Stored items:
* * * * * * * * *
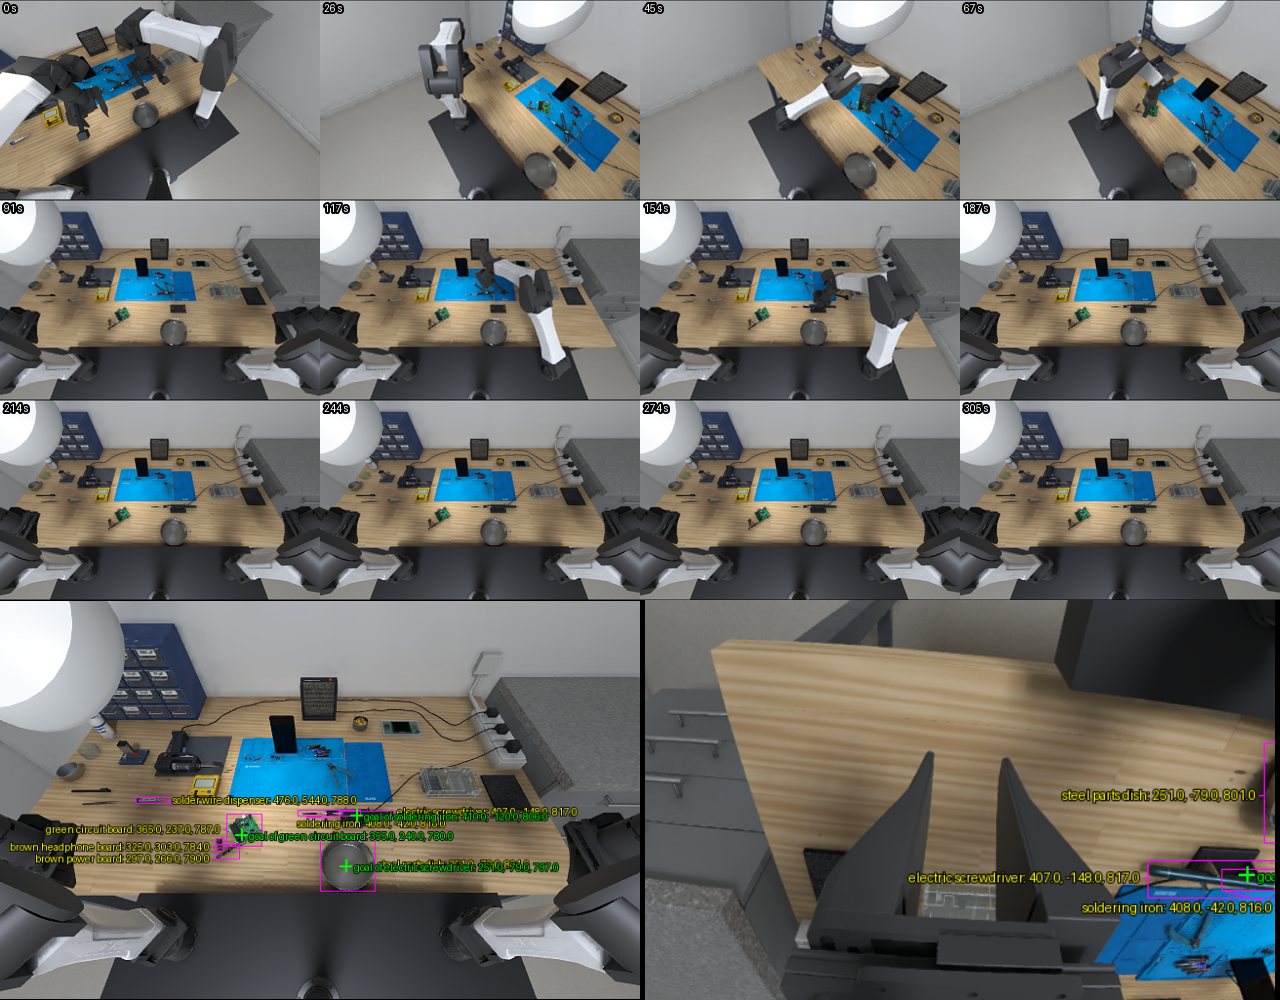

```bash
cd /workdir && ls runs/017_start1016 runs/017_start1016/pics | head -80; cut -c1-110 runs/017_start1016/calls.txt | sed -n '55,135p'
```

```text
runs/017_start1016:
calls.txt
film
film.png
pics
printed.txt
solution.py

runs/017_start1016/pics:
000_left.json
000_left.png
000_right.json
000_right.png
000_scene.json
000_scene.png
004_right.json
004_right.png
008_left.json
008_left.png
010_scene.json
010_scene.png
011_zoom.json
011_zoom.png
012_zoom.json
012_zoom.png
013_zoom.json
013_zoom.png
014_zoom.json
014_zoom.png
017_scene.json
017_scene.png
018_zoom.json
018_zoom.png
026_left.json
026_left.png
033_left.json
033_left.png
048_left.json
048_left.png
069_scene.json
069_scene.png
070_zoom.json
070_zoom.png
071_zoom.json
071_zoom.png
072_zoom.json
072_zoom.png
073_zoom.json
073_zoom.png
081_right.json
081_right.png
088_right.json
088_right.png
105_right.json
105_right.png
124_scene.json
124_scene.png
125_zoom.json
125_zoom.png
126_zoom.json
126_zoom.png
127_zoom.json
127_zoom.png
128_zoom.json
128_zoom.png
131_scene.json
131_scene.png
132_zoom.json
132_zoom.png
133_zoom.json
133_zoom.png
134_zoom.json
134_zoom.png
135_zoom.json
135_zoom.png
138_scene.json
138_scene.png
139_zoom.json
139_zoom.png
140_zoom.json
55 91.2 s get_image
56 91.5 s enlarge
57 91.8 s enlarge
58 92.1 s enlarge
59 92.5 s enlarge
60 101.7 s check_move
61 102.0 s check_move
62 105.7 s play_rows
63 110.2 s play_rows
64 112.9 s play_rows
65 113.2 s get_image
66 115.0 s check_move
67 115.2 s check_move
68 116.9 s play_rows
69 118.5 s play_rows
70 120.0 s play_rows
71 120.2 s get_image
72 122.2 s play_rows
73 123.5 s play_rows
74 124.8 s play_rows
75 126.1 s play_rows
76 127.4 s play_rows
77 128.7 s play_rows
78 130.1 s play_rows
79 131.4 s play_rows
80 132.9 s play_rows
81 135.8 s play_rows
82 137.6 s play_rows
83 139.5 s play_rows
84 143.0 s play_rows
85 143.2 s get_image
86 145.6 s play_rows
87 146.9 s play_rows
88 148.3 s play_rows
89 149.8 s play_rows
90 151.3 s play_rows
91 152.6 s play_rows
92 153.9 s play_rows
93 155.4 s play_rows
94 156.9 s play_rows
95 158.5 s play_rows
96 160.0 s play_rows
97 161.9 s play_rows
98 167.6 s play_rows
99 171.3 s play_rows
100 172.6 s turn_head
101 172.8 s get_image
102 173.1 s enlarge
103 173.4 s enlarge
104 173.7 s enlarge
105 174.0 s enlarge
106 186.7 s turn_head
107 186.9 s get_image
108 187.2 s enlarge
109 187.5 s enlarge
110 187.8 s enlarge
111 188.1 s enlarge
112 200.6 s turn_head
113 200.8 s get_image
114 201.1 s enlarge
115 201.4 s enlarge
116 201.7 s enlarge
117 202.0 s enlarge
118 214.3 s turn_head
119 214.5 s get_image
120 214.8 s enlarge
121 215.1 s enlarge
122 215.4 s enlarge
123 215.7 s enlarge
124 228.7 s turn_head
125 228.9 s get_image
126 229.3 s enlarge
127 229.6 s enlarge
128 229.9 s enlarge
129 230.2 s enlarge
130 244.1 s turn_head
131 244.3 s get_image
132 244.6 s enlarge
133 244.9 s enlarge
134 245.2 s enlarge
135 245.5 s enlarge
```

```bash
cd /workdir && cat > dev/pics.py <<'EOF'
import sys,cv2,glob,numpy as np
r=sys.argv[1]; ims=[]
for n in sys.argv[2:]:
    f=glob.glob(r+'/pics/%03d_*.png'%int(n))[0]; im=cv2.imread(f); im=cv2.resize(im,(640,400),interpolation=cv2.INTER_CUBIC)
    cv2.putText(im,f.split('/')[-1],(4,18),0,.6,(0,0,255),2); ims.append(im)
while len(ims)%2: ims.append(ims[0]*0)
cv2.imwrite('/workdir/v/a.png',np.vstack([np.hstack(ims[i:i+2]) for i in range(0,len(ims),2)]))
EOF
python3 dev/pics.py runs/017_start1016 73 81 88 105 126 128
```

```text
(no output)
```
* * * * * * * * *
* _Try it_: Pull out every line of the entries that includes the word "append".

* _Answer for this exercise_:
    cv2.putText(im,f.split('/')[-1],(4,18),0,.6,(0,0,255),2); ims.append(im)
while len(ims)%2: ims.append(ims[0]*0)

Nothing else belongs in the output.